American pediatrician

Sidney Valentine Haas, M.D. (1870–1964) was a U.S. pediatrician whose research determined a dietary means of combating celiac disease.

==Biography==
Haas was born in Chicago on February 14, 1870, and moved to New York City when he was six years old. He attended New York University Medical School and the Columbia University College of Physicians and Surgeons.

In 1924, Haas achieved notice when he published a medical paper detailing his use of a banana diet for the treatment of the eight children diagnosed with celiac disease.
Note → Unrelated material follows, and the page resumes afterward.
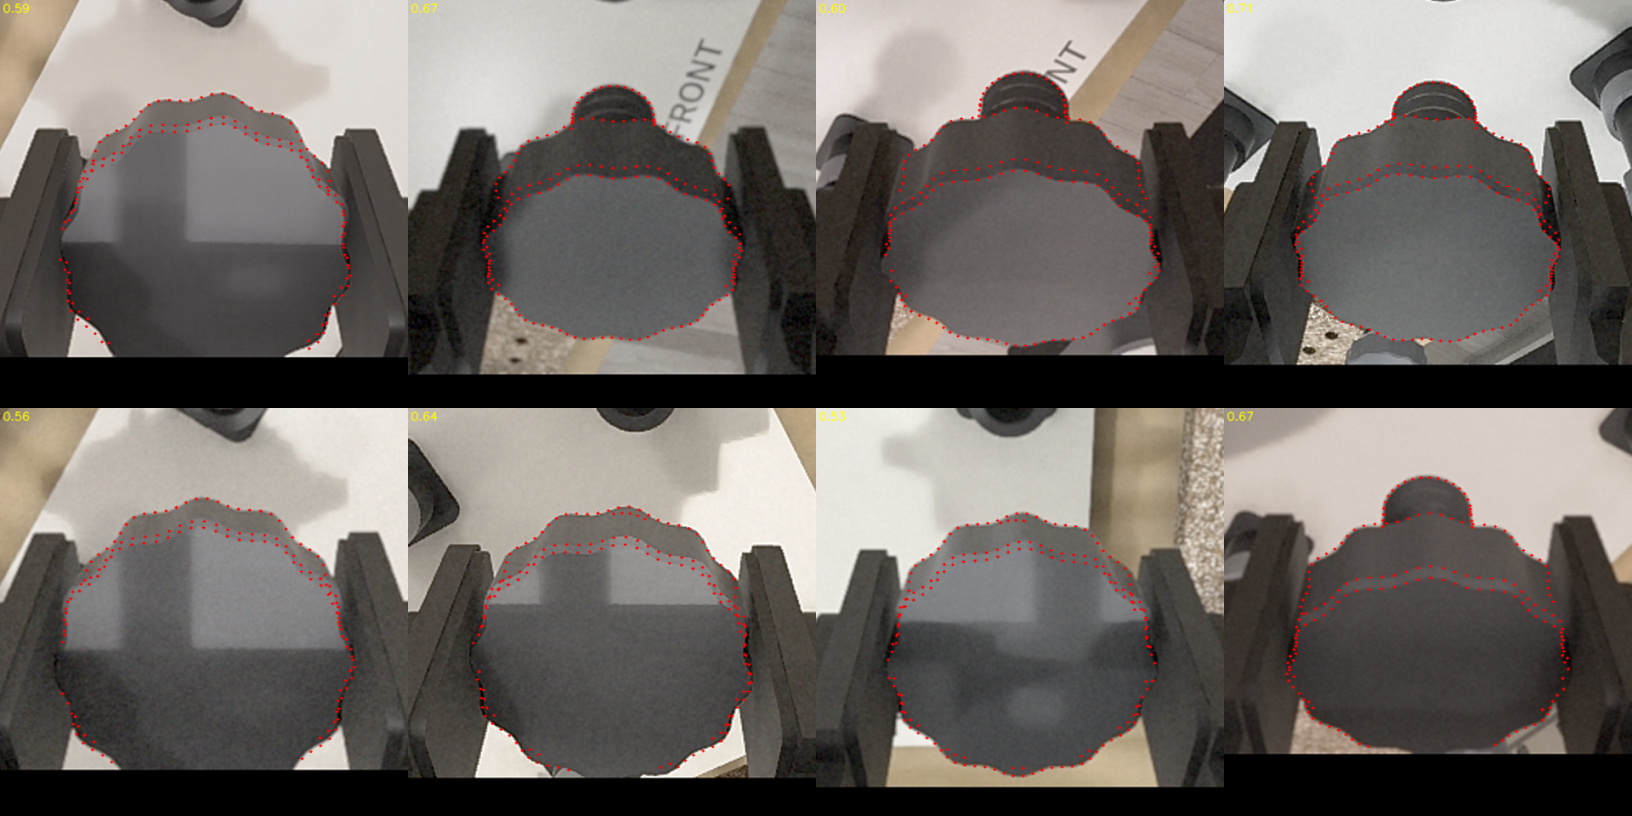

Haas incorrectly concluded that bananas enabled the breaking up of starches and the conversion of cane sugar into fruit sugar, which prevented the debilitating diarrhea of celiac disease. Haas' research led to the development of the Specific Carbohydrate Diet, a nutritional regimen that restricted the use of complex carbohydrates (disaccharides and polysaccharides) and eliminated refined sugar, gluten and starch from the diet. Haas never accepted the finding that gluten was the damaging part of wheat; he insisted it was starch and called the discovery about a gluten a "disservice".

During his career, Haas treated over 600 cases of celiac disease. In 1951, he joined his son, Dr. Merrill P. Haas, in publishing the medical textbook The Management of Celiac Disease.

He died at St. Mary's Hospital in Orange, New Jersey on November 30, 1964.